Much of this would be intolerable without a sense of irony, which is locally well-nourished. The conservative Communists, for instance, are colloquially referred to as Heavy Metal. (While the English have Irish jokes, and the Americans Polish jokes, the Bulgarians have ... Armenian jokes.) As for Bulgarian heavy industry, did you hear the one about the international aeronautical conference? No? Well, there is this conference held to solve the problem of an aeroplane one of whose wings keeps falling off. Various experts take the podium and outline their complicated proposals. Finally, Engineer Ganev of Bulgaria gets up and says the matter can be easily solved: all you have to do is make a perforated join along the line where the wing meets the fuselage. How on earth would that help? ‘Because in my experience nothing ever tears along the perforations.’

Bulgarian Airlines announces that it is cancelling some flights because of the oil shortage. There is also, for that matter, a shortage of lavatory paper. And here is another knock-on effect. We pass a cemetery, and I ask my guide whether people in Bulgaria prefer to be buried or cremated. She smiles. ‘There is a crematorium in Sofia, but it isn’t working. No petrol.’

The Bulgarians I meet are direct, friendly, intelligent, necessarily ironic and prodigally generous with what little they have. (Let’s not be sentimental: the surly bastards are as surly as elsewhere, and there is a special breed of grim crones who guard the lavatories and whose speed at transferring a 20-stotinki coin from saucer to pocket rivals that of a lizard’s tongue.) They are noticeably anxious, about the present and the long term future: for instance, many couples are restricting themselves to one child. ‘A friend of mine has just had an abortion,’ a woman tells me. ‘Previously I would have argued against it, but given the social conditions I didn’t think I could.’

There is also much pride and lack of self-pity. ‘We haven’t suffered enough,’ one says. ‘We’ve been too close to the USSR. Now we have to learn the hard way.’ This, unfortunately, isn’t going to be a problem. To the north, the Soviet Union displays froideur and has enough troubles of its own. To the east, Turkey remembers Zhivkov’s persecution of the indigenous Turks in Bulgaria and the mass exodus it caused (not only were living Turks compelled to Bulgarianise their names – even the names on tombstones were chipped out and recarved). And to the west lies ... us, and here Bulgaria has always held the short straw. Other East European countries have natural or historic links with particular West European countries; some also have a strong lobby in the United States. Bulgaria has none of these. ‘Who is going to help you?’ I ask. ‘We must show that we deserve help. We must show that we can work.’
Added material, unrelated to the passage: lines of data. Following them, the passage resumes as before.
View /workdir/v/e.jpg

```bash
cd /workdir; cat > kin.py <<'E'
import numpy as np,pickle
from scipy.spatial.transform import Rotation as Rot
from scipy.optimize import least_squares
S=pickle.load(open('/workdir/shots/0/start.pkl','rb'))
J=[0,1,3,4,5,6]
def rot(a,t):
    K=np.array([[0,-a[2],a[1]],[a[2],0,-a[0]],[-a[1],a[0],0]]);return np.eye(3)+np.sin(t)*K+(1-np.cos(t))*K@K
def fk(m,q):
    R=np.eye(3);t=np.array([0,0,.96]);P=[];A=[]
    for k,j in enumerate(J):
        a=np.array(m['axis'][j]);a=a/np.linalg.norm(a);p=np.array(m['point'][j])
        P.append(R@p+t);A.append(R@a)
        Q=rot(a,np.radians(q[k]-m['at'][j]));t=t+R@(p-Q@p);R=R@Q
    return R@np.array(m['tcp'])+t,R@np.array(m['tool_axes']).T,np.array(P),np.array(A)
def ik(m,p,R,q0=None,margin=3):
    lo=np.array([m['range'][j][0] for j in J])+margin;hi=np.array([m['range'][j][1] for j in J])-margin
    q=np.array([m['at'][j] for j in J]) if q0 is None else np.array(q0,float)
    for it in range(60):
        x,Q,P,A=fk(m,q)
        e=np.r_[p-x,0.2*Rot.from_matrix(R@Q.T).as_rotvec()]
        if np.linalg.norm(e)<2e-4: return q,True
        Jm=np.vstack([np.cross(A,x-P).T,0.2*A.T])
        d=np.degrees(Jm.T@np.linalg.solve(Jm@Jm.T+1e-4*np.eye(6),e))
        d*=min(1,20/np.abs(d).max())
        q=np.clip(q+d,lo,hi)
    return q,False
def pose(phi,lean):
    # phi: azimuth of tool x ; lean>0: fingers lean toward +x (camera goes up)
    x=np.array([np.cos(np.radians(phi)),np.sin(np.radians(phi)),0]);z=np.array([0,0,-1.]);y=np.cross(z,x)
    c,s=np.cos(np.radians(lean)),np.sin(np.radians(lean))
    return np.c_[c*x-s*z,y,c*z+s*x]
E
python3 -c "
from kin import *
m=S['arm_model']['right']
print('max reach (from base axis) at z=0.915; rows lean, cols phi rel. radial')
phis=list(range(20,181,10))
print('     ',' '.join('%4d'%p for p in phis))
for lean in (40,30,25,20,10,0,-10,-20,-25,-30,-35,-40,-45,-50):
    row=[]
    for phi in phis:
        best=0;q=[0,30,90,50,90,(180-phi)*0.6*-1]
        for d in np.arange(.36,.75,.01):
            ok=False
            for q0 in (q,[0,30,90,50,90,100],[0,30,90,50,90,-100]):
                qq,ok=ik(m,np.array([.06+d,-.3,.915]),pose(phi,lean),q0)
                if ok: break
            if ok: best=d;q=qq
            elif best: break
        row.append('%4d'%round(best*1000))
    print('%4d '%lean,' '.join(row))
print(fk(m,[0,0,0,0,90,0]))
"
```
Who will help them? Robert Maxwell says he is helping them, which is a dismaying thought. To be introduced to the delights of capitalism by Robert Maxwell? By Robert Maxwell, friend and publisher of Todor Zhivkov? Not surprisingly, Bulgarians are wary of the Great Benefactor, though his name is much in evidence – if only for a shortage of other benefactors. One place you will spot the name is on the shirts of the Slavia football team. This is one of the oldest clubs in Bulgaria, founded in 1913, and briefly renamed Shockworker in the Fifties. A Plovdiv novelist, reporting on the current popularity of striptease (when asked to explain their surprising proficiency in the art, the strippers replied that they had been practising before the party bosses for years), mentions that some football clubs, in an attempt to boost attendance, have been staging acts before the kick-off. In this weather? Imagine a goose-pimpled girl in the centre circle as warm-up for a visiting team wearing MAXWELL across its chests: a bizarre, but not implausible image of Bulgaria today.

‘Are you writing down all the absurdities about our life in your notebook?’ asks my translator. Well, only up to a point; and the Bulgarians themselves are quick to help you spot them.

An absurdity of the past. In Plovdiv, below the heroic monument expressing gratitude to the Red Army (‘Only Russian tourists come here’), five corporation gardeners are busy demonstrating the Communist theory of ‘full employment’: four women and an old man with an antique watering-can, between them planting out a small box of pansies, and each straining to operate at only one-fifth capacity. An absurdity of the transition. During the election there was an attempt by the Communists to bribe the Gypsies, some of whom received their voting slips in an envelope also containing a little money; the scandal came to light when a number of voters, imagining that the money had to be passed on to the electoral officials, dutifully sealed the bribe up in the envelope. An absurdity of the future. How do you retrain a supposedly redundant secret police force? Earlier this year there was an announcement in the newspapers that the first two Bulgarian private detective agencies had been founded; the subtext was clear, and provoked more laughter than reassurance.

But ‘absurdities’ shade easily into the crueller mockeries of infant capitalism. There is inflation (the price of potatoes has risen sevenfold), a roaring black market, and the prospect of large-scale unemployment. If what used to be East Germany is being told that it’s in for a hard time, that it must learn to shape up, that 30 per cent unemployment is coming and showpiece factories must be closed down, what must friendless Bulgaria expect for it self? ‘Vulnerability’ is a word you hear a lot; you also hear ‘period of transition’, ‘shame’ and even ‘national demoralisation’. ‘But look what you have gained since the changes,’ I argue. ‘Your borders are open, you can say and write what you think.’ Yes, they reply, so now our young people are free to leave, and we are free to say more openly that conditions are now the worst in living memory.

Perhaps freedoms suddenly gained are just as suddenly taken for granted; perhaps the released lifer always misses the certainty of stone walls. But there is another phrase you hear, one initially surprising to Western ears. This is ‘the death of idealism’. In the West there is currently much moral and economic triumphalism, and it suits us to think of the East as a place where evil despots held down a cowed populace whose main ambition was for better consumer goods. ‘We did not always think that money was so important,’ a professor tells me (and he should know, since academics were often paid less than workers). Even if you saw that the country did not work, that the Party was systematically betraying the principles it preached, you could still be idealistic about how things should be, how they might be. Now these possibilities seem to have gone. There are no second chances, no time to find a middle way. East Germany has discovered this, as all its laws are brought into line with those of the West. What chance for Bulgaria as it moves anxiously into the chill embrace of the Market? ‘The death of idealism’. Gymnasts turn cabaret dancers, and the secret policeman turns gumshoe. Moonies scoop up the young, and a stripper prepares the crowd for the Maxwell football team. In the churches here, you can light candles at two levels: those at the regular height are lit for the living; those at floor level are lit for the dead. In Sofia Cathedral these flickering appeals for intercession are everywhere. At a rough count, candles for the living exceed candles for the dead at a rate of 20 to one. This isn’t surprising. It is going to be a harsh winter in Sofia.